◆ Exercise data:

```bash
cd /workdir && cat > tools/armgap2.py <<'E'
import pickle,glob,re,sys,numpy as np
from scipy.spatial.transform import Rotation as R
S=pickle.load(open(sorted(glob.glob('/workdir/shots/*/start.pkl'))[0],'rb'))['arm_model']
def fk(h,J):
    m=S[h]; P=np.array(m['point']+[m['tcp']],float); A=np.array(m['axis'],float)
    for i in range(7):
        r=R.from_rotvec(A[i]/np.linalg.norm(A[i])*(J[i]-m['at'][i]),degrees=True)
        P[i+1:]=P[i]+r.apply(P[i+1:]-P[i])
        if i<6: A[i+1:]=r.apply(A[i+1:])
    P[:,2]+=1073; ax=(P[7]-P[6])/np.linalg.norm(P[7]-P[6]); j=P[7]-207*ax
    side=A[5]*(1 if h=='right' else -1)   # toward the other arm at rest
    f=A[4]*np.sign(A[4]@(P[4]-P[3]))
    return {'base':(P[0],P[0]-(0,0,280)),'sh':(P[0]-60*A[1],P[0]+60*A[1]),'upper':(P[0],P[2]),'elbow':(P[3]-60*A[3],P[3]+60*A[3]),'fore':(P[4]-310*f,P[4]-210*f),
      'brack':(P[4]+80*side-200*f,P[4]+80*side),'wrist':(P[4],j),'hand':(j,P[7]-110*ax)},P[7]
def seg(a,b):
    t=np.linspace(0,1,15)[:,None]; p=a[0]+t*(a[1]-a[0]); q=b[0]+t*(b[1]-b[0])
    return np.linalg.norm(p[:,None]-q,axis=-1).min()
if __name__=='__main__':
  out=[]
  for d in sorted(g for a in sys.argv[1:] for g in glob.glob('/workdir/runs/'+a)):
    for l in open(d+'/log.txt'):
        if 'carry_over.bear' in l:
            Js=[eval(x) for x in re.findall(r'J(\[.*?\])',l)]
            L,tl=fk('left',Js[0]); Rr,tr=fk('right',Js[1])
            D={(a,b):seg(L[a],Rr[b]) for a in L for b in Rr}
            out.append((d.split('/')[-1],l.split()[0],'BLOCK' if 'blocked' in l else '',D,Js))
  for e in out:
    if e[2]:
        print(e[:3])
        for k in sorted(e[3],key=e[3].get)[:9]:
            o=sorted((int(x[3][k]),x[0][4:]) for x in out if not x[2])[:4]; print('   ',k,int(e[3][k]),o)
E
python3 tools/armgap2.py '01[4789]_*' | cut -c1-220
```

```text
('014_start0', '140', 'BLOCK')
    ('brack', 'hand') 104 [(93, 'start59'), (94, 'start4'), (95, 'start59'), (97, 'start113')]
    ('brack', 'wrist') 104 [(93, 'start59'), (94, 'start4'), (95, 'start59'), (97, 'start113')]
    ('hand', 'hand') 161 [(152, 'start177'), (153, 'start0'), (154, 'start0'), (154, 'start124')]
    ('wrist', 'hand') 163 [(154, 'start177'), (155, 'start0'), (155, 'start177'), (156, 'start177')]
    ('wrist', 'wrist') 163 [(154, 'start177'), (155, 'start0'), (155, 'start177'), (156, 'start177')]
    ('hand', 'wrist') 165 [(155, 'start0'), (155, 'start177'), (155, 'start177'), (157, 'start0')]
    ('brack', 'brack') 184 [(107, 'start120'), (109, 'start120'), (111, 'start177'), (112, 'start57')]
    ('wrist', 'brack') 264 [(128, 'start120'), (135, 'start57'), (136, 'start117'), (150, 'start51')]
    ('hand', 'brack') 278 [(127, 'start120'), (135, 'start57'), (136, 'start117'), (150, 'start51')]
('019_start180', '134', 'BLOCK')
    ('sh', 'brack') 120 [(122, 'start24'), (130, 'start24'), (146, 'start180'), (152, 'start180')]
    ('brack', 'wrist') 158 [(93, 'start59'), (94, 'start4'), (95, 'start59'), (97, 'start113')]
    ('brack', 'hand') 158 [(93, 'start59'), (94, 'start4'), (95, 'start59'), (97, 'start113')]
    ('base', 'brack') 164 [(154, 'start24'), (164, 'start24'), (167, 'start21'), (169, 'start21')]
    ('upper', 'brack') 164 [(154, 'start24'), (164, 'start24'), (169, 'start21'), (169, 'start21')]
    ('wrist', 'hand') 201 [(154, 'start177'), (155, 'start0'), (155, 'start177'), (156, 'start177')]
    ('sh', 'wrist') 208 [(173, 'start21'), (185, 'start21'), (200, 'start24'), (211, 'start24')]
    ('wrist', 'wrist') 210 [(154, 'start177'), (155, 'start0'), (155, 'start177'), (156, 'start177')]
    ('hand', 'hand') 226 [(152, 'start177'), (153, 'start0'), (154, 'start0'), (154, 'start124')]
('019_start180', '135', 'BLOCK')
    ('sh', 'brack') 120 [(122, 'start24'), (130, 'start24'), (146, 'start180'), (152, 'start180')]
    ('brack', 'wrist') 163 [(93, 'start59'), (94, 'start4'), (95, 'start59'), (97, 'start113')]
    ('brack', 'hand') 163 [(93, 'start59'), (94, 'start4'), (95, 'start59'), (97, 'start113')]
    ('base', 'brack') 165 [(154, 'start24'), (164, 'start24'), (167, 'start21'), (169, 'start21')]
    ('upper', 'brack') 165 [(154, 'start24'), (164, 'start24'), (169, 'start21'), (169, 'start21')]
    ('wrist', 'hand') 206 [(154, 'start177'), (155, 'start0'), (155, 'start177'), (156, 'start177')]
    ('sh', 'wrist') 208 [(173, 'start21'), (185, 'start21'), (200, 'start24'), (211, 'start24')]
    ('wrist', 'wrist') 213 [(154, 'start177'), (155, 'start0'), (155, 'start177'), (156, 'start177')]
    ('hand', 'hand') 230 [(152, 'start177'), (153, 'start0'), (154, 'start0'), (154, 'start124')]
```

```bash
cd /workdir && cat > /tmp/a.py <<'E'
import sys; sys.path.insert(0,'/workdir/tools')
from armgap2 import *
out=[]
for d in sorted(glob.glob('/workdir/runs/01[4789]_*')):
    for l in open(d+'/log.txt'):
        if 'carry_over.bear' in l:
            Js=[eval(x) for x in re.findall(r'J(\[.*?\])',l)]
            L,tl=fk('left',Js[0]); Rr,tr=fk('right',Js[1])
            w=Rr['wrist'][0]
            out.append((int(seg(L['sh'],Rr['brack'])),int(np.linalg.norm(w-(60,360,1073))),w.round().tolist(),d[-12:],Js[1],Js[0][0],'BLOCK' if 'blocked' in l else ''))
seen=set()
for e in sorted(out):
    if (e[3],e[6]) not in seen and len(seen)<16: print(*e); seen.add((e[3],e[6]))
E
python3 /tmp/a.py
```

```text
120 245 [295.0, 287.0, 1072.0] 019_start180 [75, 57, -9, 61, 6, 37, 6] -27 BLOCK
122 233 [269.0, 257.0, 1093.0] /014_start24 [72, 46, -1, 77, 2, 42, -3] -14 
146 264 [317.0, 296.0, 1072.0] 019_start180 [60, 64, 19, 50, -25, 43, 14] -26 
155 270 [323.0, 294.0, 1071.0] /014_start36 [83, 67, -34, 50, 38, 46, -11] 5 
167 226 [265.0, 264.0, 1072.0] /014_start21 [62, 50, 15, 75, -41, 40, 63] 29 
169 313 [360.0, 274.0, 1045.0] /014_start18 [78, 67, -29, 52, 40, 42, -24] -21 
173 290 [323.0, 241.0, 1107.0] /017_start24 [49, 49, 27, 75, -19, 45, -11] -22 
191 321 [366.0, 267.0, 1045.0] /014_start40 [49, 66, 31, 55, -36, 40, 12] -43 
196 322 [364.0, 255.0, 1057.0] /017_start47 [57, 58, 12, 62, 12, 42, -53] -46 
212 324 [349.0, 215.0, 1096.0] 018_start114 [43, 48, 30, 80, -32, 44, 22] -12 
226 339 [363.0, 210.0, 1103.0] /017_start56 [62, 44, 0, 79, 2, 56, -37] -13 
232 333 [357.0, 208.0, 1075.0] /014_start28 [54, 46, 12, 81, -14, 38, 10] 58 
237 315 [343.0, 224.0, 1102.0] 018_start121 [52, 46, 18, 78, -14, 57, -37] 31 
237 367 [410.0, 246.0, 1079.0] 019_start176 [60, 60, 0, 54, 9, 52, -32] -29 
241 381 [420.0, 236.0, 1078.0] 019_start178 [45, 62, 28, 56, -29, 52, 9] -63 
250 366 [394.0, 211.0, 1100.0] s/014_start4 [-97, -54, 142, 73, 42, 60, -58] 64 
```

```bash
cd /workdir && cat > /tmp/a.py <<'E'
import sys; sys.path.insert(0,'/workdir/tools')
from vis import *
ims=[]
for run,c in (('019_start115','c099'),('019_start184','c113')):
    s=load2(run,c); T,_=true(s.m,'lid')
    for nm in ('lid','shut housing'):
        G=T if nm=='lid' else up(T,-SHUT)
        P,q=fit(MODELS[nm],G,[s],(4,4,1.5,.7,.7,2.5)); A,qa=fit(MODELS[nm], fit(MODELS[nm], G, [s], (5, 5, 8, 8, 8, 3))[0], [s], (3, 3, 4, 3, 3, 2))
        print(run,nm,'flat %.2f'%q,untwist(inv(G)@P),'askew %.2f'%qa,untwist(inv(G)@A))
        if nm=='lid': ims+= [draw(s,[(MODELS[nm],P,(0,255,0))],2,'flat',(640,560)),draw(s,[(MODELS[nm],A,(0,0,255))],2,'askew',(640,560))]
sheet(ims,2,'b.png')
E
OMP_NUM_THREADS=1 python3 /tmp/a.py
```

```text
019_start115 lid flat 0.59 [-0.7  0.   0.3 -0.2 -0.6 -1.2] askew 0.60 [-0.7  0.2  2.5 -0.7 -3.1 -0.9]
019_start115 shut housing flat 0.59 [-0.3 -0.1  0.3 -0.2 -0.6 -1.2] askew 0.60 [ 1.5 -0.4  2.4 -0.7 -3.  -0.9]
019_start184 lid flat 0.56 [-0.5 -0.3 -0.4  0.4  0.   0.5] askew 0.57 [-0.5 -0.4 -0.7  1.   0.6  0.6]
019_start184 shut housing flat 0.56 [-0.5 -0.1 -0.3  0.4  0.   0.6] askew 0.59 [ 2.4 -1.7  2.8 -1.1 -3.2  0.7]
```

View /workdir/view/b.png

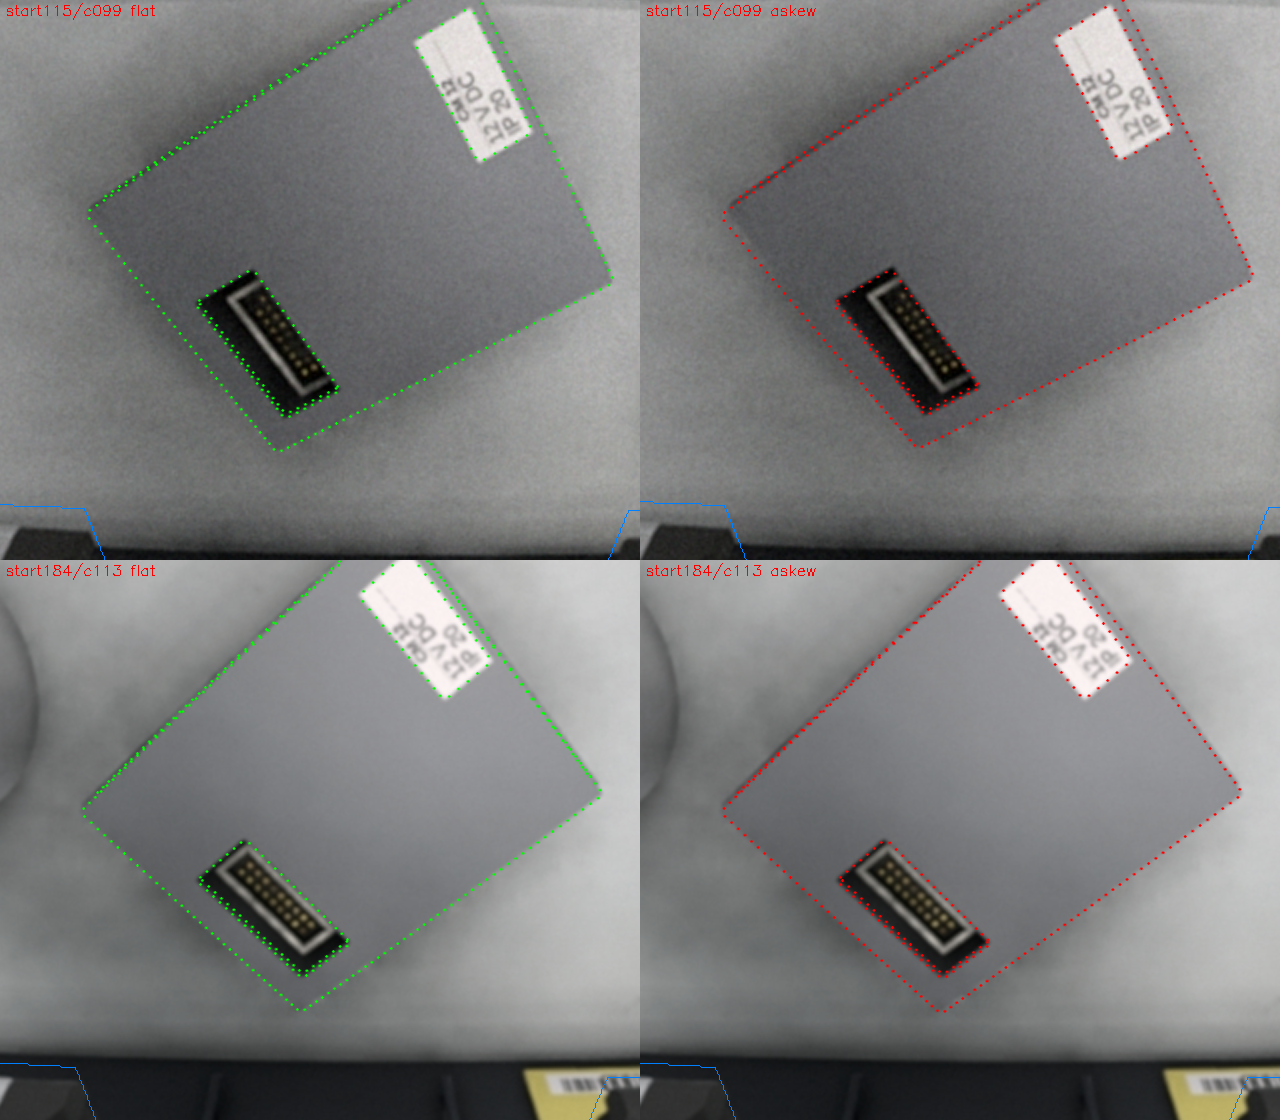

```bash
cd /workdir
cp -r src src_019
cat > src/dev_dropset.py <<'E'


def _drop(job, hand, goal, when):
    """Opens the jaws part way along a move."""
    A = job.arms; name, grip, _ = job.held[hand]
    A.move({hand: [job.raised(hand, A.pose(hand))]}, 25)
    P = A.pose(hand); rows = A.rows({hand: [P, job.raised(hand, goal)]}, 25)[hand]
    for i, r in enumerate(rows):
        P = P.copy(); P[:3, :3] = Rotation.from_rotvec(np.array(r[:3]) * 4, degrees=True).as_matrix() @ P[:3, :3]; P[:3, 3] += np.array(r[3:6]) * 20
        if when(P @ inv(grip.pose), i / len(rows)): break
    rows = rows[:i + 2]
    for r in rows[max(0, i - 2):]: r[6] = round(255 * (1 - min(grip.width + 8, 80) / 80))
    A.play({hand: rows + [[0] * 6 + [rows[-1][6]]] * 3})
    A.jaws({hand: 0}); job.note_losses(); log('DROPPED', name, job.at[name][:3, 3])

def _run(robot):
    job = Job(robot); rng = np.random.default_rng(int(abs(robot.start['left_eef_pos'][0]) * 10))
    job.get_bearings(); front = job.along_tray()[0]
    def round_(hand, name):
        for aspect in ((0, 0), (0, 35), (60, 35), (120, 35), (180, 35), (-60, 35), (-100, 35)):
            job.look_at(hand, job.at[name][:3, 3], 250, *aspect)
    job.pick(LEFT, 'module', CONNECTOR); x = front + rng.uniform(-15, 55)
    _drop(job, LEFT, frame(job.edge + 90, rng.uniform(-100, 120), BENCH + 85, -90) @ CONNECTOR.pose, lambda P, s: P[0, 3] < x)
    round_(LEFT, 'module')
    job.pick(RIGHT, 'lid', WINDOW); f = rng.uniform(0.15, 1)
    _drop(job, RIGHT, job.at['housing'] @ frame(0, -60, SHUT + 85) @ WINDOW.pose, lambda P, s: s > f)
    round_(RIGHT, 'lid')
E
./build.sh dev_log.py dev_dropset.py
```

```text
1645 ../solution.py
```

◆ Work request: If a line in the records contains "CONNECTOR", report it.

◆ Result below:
    job.pick(LEFT, 'module', CONNECTOR); x = front + rng.uniform(-15, 55)
    _drop(job, LEFT, frame(job.edge + 90, rng.uniform(-100, 120), BENCH + 85, -90) @ CONNECTOR.pose, lambda P, s: P[0, 3] < x)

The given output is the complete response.